Wenn an der Wall Street der kleine Hunger kommt, muss es meist sehr schnell gehen. Auf dem Parkett ist Zeit bares Geld, und so hauen sich die meisten Trader zu Mittag nur schnell ein Stück Pizza oder ein Sandwich zwischen die Kiemen. Die lokalen Delis wissen um die Hektik ihrer Kundschaft und schicken Lieferanten deshalb gleich bis an den Hintereingang der Börse.
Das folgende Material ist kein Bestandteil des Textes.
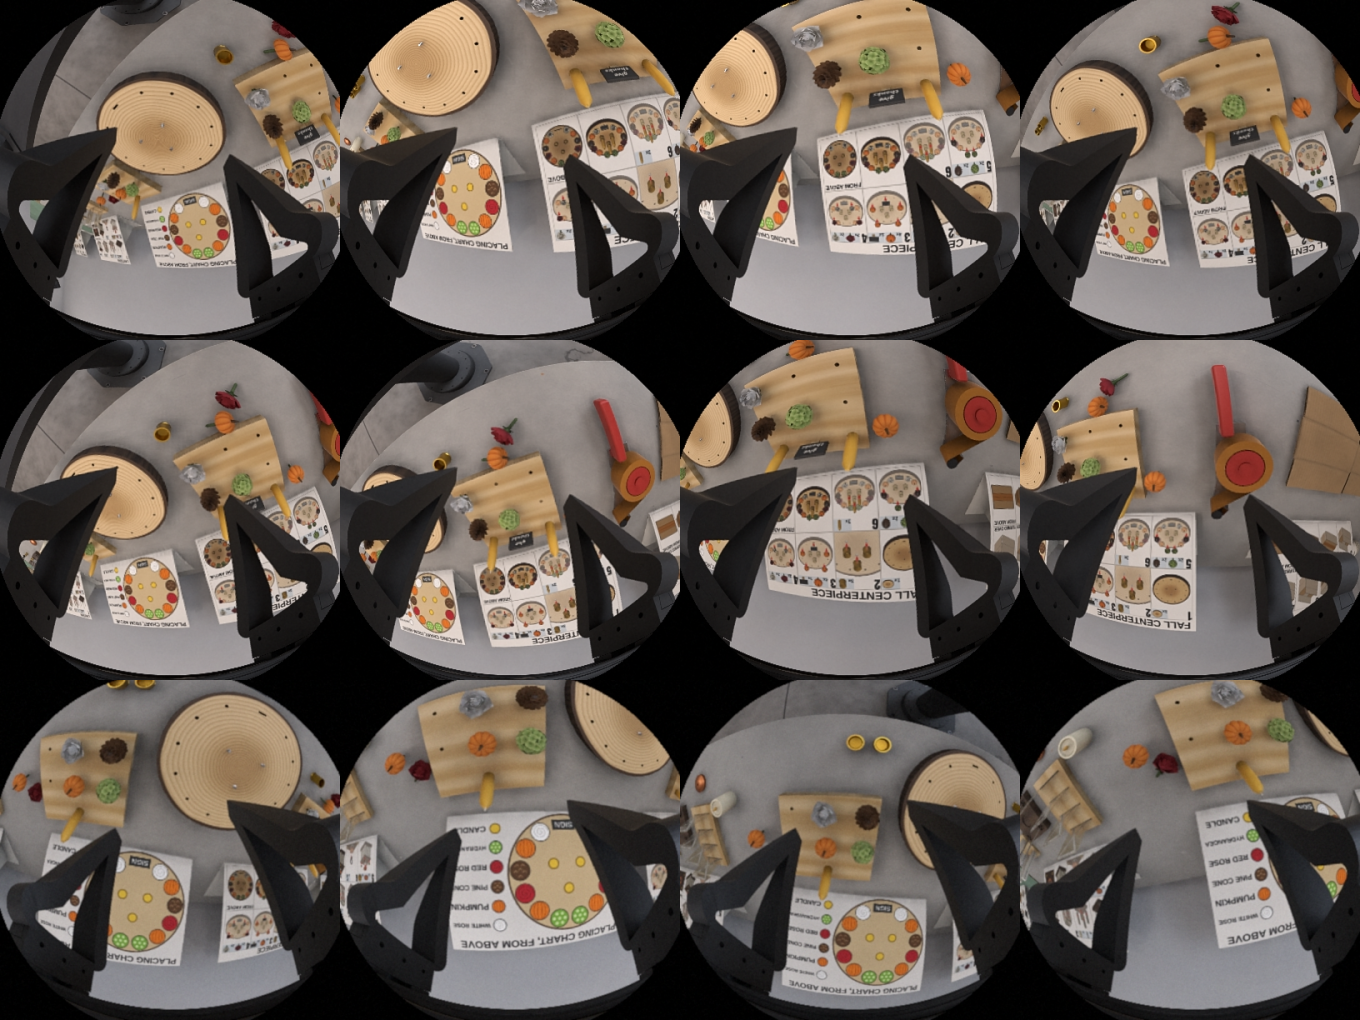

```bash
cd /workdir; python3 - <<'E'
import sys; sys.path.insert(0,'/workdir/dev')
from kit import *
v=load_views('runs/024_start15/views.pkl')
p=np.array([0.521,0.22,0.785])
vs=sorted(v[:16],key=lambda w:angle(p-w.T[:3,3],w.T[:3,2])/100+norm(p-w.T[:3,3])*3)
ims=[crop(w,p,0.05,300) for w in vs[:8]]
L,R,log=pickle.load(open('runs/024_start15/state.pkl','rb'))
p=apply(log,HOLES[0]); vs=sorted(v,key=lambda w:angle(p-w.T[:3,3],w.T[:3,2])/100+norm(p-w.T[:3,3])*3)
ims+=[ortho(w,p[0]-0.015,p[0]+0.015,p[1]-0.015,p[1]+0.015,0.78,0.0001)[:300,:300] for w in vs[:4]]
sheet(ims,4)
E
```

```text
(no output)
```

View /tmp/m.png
Dem Gourmet mag es ein Graus sein, was sich alltäglich im Finanzviertel New Yorks abspielt. Da wird auf der Straße aus der Hand gegessen und nur manchmal mit Plastikbesteck, mal stehend zwischen den Türen oder – bei wärmerem Wetter – auf dem stählernen Durchfahrtsperren, die die Polizei nach dem 11. September 2001 aufgestellt hat. Von einer Ess-Kultur ist weit und breit nichts zu sehen.

Doch machen die Trader auf dem Parkett nur einen Teil der New Yorker Lunch-Kommune aus. Den anderen Teil bilden die Chefs, die ein Mittagessen weniger zur Befriedigung eines Hungergefühls als zum Abschluss von Geschäften nutzen. Seit einigen Monaten wird diese Gruppe wieder größer, wie die New Yorker Restaurants dieser Tage erfreut berichtet haben.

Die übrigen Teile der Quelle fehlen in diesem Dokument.